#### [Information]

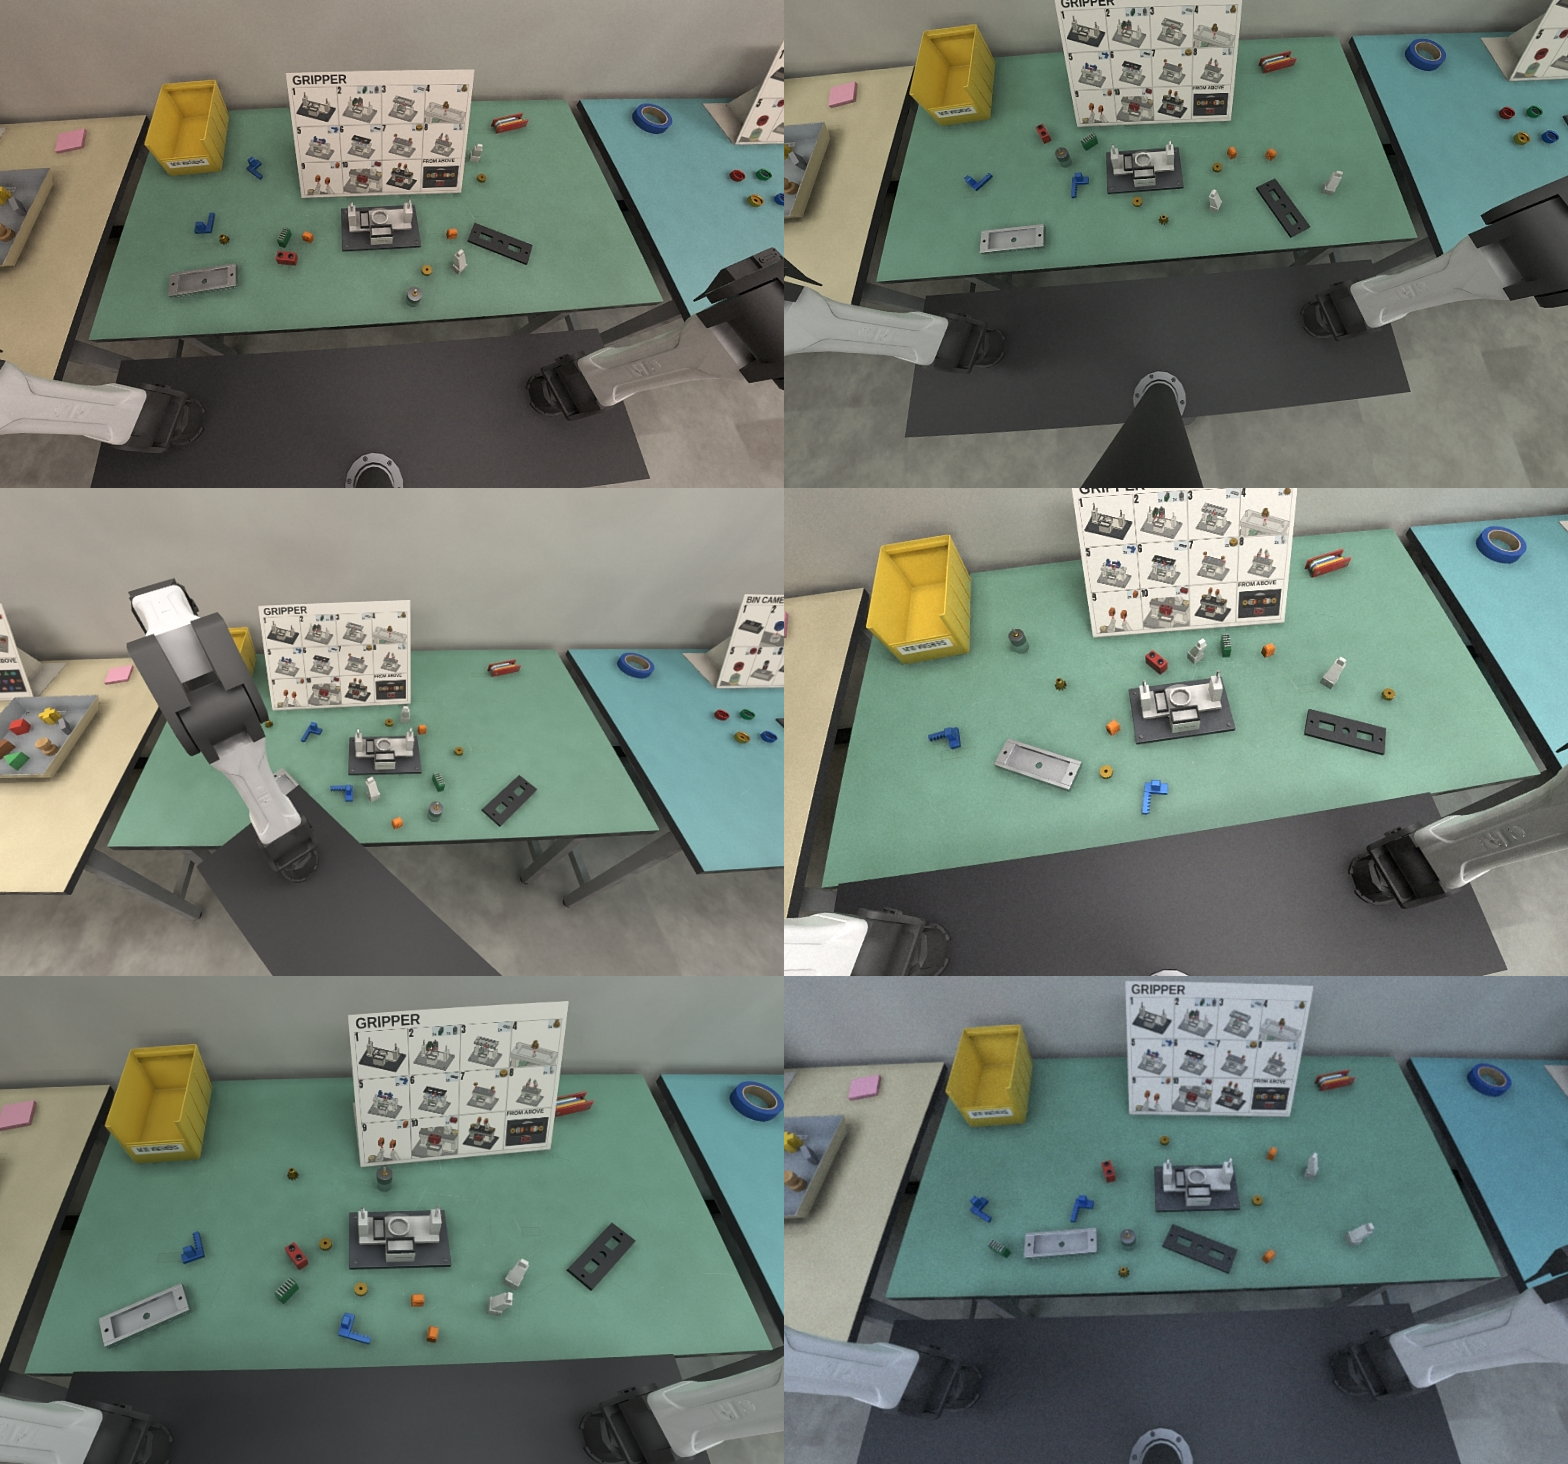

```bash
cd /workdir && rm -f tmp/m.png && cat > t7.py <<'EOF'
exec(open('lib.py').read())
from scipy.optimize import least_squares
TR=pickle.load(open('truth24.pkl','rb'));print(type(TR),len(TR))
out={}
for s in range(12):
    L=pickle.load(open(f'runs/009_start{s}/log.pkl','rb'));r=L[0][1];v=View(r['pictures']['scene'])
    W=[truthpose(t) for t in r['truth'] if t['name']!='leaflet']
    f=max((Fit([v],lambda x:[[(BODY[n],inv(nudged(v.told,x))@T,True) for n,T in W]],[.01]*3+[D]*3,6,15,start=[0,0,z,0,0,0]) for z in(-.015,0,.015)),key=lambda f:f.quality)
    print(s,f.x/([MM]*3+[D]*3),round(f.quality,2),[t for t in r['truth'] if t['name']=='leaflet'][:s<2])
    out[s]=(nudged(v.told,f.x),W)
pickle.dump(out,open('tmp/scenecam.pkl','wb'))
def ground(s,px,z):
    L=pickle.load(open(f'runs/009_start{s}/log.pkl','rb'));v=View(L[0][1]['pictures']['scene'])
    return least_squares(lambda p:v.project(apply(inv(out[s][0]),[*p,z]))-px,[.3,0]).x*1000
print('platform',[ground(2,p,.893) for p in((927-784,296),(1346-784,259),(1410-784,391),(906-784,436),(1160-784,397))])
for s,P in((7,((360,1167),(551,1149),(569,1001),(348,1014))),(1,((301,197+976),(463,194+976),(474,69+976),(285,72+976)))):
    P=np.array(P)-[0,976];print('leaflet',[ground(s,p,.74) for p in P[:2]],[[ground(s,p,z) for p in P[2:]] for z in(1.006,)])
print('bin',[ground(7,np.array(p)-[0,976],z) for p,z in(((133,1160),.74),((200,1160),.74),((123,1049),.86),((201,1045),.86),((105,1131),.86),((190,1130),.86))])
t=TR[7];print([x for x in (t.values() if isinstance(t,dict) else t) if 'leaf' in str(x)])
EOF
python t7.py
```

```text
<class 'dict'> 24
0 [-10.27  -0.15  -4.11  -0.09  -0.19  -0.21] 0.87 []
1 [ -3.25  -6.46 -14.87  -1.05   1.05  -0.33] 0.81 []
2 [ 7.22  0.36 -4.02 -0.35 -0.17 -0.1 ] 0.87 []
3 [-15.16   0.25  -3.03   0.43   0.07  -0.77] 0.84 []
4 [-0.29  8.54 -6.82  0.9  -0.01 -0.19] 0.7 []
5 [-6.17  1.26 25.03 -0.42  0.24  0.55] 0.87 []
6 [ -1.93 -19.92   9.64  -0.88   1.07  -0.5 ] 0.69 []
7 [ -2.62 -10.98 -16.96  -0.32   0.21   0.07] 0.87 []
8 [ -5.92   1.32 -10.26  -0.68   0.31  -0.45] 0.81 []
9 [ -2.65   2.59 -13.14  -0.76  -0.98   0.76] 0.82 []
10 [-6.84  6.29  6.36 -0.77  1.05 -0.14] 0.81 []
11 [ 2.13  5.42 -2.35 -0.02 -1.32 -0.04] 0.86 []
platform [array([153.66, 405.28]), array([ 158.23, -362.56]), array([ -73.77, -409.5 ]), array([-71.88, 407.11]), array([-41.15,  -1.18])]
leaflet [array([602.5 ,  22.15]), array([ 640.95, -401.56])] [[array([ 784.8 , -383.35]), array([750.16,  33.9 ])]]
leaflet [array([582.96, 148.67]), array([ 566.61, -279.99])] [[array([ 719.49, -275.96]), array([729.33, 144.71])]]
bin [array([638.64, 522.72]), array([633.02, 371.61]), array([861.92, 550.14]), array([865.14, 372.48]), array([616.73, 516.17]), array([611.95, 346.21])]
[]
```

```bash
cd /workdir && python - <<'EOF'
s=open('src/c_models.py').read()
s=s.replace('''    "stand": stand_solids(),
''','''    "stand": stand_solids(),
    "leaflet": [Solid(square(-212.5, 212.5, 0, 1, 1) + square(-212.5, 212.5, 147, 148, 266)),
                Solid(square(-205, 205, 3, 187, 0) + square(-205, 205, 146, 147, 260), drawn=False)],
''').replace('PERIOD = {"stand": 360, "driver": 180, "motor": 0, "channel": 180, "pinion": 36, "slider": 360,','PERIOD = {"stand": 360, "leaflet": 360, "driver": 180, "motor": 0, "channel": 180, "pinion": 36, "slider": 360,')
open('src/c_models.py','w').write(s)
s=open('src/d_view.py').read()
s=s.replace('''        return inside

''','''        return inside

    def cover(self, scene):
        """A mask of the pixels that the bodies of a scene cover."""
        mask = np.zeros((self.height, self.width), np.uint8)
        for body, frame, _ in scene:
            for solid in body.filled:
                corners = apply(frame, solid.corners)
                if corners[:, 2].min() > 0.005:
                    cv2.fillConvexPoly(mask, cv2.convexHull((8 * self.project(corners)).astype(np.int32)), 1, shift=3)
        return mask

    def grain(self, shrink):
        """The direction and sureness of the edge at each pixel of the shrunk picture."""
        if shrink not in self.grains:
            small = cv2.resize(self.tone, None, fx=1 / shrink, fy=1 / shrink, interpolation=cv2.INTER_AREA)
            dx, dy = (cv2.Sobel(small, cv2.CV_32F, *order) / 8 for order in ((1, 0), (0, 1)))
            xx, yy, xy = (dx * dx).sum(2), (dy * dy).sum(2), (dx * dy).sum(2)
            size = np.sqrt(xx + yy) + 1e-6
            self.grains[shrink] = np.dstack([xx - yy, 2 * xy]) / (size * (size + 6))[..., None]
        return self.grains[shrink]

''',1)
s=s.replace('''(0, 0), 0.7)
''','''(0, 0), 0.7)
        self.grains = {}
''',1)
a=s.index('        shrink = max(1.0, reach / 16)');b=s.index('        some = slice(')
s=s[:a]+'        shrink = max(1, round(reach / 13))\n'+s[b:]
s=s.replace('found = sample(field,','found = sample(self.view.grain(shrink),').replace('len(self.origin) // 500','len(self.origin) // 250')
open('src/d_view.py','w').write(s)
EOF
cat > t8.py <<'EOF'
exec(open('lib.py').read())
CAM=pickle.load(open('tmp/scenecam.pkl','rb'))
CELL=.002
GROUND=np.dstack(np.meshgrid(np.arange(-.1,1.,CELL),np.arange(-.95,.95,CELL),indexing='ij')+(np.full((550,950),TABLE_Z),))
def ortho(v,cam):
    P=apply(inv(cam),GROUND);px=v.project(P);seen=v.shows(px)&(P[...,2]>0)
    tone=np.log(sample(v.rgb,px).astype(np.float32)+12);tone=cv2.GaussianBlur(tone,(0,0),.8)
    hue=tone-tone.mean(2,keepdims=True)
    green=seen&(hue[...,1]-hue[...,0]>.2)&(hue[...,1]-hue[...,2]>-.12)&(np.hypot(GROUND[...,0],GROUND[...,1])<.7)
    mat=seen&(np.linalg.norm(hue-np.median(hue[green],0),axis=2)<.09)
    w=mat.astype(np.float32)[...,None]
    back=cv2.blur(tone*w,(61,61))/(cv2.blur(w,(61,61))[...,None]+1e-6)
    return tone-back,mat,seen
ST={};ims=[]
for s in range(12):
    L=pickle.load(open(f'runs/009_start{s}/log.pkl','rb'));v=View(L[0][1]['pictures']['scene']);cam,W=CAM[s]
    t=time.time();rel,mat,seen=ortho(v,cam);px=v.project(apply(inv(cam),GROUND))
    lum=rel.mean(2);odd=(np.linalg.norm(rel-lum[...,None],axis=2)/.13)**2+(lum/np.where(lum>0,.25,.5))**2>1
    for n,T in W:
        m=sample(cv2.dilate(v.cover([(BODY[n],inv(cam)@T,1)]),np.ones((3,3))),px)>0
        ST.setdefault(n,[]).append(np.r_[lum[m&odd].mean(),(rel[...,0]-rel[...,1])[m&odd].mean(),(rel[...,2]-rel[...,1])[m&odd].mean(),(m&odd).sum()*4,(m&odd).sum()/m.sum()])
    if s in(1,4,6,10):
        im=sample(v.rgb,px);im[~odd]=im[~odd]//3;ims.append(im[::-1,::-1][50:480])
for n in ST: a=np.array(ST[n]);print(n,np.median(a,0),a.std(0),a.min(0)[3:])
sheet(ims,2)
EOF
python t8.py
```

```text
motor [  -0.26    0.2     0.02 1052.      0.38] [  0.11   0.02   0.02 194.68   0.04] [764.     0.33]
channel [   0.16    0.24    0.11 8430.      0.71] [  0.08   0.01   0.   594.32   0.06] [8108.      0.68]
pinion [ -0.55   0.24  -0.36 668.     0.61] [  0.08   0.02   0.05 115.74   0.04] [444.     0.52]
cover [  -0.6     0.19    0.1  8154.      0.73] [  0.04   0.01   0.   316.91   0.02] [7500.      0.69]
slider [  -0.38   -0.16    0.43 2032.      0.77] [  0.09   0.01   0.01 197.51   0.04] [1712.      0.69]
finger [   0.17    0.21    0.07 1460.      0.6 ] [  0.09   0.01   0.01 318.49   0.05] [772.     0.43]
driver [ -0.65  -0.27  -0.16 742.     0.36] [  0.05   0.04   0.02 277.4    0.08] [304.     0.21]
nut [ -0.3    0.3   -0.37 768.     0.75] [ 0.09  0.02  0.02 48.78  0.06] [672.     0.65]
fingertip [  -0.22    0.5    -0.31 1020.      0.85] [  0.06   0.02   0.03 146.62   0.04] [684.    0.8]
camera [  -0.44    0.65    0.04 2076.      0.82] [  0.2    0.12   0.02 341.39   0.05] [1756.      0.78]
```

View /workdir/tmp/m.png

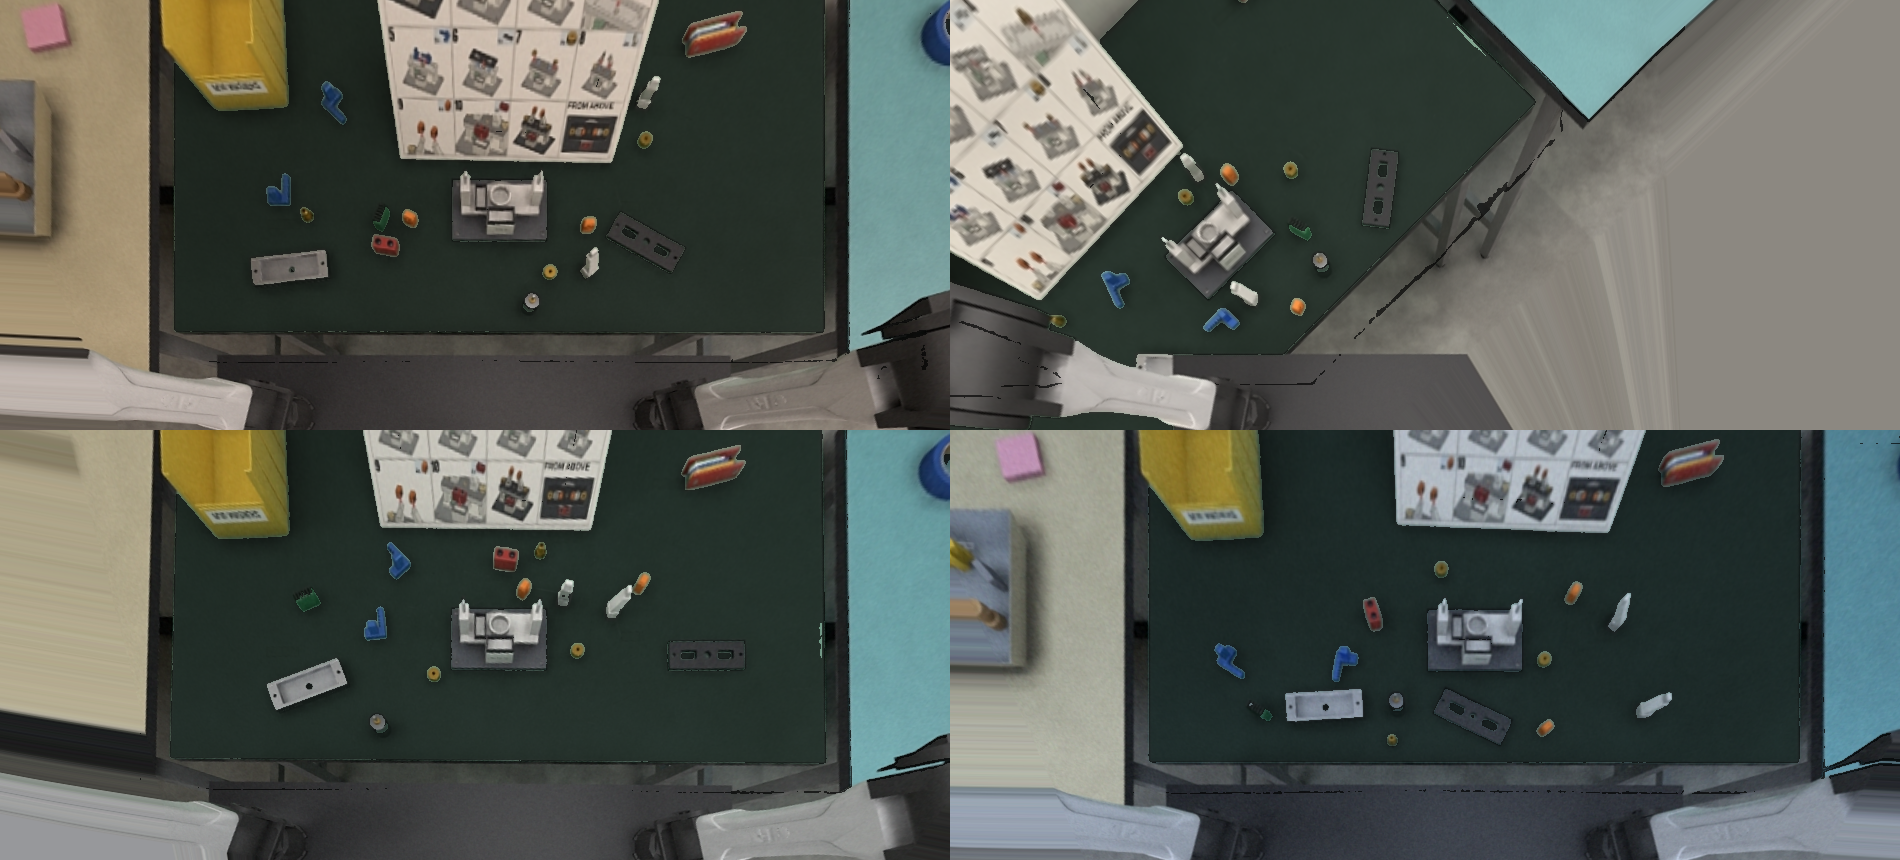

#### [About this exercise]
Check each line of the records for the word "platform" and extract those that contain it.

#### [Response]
print('platform',[ground(2,p,.893) for p in((927-784,296),(1346-784,259),(1410-784,391),(906-784,436),(1160-784,397))])
platform [array([153.66, 405.28]), array([ 158.23, -362.56]), array([ -73.77, -409.5 ]), array([-71.88, 407.11]), array([-41.15,  -1.18])]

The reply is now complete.